As well as Canada cutting aid to Zimbabwe -- none of which supposedly goes to government agencies, but to non-governmental aid groups -- a dozen other countries are having their aid from Canada cut. (In 2009 aid had been boosted).

Some $380 million is being cut to CIDA for aid to countries like Benin, Niger, Zambia, Cambodia, Nepal, Afghanistan, Pakistan, Tanzania, Mozambique and, of course, Zimbabwe. About 15 per cent of CIDA's 2,000 employees are to be laid off.

There's concern that cutting aid to Zimbabwe will hurt prospects for greater democracy if elections are held next year, after a new constitution has been devised.

The concern seems misguided.

Canada has always maintained close and cordial relations with Zimbabwe, but this relationship hasn't advanced democracy in that country.

President Robert Mugabe lost the 2008 election but refused to surrender power to Morgan Tsvangirai's Movement for Democratic Change (MDC), but finally agreed to a sort of coalition which seems perpetually on the verge of collapse.

Mugabe is 88, and supposedly in frail health, but fixing elections and ensuring that his party ZANU-PF always emerges triumphant, is an adrenaline kick for him -- especially since the security forces support him, and reap benefits accordingly.

After the disputed 2008 elections, Tsvangirai and those who favoured him were jailed, maligned, beaten up and Lord knows what. Even South Africa, blindly supportive of Mugabe, was appalled at what the old tyrant was prepared to do to hold on to power.

The following year, aid groups reported that half the country's 12 million people were starving and needed food aid, which arrived in droves.
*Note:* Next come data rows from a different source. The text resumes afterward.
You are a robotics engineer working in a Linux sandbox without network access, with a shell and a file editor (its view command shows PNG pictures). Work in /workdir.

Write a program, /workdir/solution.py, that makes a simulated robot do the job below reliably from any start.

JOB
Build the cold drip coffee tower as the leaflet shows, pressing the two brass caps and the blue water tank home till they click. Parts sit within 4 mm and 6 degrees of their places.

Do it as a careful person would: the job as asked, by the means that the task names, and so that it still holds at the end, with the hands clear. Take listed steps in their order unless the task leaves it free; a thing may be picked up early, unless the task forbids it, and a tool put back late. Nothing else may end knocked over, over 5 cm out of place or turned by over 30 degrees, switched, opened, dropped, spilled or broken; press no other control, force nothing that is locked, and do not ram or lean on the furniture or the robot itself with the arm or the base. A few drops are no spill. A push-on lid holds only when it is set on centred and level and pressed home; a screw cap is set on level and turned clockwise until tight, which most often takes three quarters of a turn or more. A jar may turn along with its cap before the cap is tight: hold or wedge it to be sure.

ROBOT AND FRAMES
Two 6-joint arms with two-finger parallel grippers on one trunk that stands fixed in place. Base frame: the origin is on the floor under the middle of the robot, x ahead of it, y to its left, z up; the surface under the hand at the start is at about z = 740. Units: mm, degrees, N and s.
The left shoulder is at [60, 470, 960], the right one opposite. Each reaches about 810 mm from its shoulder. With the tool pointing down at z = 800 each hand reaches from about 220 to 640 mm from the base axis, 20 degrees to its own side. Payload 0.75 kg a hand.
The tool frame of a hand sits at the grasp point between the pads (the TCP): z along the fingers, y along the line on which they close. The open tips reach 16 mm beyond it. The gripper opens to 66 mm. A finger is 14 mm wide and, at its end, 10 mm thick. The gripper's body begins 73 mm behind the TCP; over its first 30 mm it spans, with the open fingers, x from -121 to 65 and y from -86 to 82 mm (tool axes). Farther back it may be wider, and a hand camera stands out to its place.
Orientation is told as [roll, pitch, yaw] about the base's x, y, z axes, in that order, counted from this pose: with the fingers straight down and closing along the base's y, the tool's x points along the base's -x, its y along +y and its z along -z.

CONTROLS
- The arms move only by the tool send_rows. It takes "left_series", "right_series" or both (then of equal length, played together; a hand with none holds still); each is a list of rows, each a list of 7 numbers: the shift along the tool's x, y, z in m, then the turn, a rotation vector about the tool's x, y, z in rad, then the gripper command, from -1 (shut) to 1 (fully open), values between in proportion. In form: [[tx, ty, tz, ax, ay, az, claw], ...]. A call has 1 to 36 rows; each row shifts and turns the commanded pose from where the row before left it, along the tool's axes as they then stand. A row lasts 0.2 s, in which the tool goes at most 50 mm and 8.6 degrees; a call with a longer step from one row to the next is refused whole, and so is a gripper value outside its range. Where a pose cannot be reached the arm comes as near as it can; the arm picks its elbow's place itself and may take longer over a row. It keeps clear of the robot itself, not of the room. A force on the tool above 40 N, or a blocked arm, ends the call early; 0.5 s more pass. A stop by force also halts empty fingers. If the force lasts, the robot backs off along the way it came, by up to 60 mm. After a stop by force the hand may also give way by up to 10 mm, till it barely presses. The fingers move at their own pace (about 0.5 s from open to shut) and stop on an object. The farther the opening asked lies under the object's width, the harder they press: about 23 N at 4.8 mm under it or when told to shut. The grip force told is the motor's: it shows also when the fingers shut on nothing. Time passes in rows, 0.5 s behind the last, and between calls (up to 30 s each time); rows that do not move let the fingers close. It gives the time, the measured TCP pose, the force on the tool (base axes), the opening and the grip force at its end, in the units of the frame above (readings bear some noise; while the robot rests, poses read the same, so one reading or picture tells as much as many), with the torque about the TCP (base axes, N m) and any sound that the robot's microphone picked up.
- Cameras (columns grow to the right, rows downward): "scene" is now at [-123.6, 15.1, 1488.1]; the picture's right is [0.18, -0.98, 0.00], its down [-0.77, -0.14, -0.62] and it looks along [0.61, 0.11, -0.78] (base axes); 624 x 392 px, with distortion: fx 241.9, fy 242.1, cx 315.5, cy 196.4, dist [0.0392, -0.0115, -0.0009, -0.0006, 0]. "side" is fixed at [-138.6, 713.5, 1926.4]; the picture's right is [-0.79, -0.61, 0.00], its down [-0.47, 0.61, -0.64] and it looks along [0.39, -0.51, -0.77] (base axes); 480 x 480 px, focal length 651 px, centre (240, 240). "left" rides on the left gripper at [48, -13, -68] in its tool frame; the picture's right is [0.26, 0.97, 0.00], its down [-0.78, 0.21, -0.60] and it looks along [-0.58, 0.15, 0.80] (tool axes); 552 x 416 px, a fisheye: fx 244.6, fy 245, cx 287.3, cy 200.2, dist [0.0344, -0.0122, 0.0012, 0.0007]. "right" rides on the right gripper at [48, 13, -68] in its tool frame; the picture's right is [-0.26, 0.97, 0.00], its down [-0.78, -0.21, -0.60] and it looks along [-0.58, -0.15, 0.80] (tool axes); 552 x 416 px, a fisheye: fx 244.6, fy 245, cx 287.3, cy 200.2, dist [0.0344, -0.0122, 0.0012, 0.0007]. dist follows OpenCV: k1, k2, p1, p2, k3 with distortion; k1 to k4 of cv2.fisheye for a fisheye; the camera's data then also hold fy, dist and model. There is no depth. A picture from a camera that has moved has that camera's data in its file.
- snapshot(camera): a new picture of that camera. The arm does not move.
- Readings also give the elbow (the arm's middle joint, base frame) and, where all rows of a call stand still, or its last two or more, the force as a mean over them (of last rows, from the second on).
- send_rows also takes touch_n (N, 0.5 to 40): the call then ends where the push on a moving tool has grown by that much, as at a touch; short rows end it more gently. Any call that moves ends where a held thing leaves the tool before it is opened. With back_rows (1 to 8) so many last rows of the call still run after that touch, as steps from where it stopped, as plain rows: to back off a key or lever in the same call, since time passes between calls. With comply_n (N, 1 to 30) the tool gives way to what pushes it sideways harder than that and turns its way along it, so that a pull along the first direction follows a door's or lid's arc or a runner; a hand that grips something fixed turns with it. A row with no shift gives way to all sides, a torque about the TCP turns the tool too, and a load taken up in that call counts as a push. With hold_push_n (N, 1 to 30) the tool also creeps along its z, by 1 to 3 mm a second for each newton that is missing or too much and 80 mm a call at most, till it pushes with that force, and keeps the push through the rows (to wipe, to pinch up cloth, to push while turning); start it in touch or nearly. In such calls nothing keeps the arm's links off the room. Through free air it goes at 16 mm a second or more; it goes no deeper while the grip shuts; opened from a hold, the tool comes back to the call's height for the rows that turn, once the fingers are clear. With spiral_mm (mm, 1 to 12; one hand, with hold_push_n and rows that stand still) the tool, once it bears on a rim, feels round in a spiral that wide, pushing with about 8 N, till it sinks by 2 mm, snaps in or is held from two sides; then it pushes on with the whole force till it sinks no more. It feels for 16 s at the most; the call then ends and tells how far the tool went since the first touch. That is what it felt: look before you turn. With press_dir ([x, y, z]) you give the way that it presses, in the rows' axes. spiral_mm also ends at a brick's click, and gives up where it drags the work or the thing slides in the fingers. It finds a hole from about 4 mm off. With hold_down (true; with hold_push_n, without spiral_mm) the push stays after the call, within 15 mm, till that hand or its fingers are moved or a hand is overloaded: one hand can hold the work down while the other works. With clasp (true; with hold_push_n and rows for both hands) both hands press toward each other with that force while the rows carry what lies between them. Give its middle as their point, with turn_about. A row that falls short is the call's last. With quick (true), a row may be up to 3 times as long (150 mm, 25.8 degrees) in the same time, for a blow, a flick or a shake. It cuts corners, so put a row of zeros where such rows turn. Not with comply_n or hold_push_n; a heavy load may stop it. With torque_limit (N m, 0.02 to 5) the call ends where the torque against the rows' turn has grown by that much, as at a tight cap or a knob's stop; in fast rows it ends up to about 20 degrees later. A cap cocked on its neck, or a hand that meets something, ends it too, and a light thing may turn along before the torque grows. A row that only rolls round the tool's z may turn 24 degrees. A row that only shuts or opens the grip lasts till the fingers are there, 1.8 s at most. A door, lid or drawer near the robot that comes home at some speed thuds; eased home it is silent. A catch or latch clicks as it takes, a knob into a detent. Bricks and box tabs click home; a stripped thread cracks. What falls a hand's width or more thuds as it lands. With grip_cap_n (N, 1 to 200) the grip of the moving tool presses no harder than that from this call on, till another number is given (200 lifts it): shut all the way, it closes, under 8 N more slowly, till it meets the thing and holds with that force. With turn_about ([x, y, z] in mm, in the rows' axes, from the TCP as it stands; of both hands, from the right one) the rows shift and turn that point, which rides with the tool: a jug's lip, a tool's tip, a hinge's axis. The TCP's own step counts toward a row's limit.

Today, it's claimed only 10 per cent of the people suffer from dire hunger.

When Mugabe won power in 1980 from the white Ian Smith regime, which had declared unilateral independence for Rhodesia, Zimbabwe had a self-sufficient, self-sustaining economy that was a breadbasket country that fed neighboring countries.

All that change under Mugabe who, initially when he won power, publicly thanked Ian Smith for making Zimbabwe an economic show-piece.

Ever since, white farmers have been driven out of the country, or harassed and persecuted, had their holdings confiscated, or taken over by former "fighters" for the revolution. And everyone has suffered.

Except the Mugabe inner-corps who plunder the economy.

When the Commonwealth members were ready to move against Mugabe a dozen years ago, then-PM Jean Chretien short-circuited sanctions or criticism, by supporting Mugabe and urging patience for change.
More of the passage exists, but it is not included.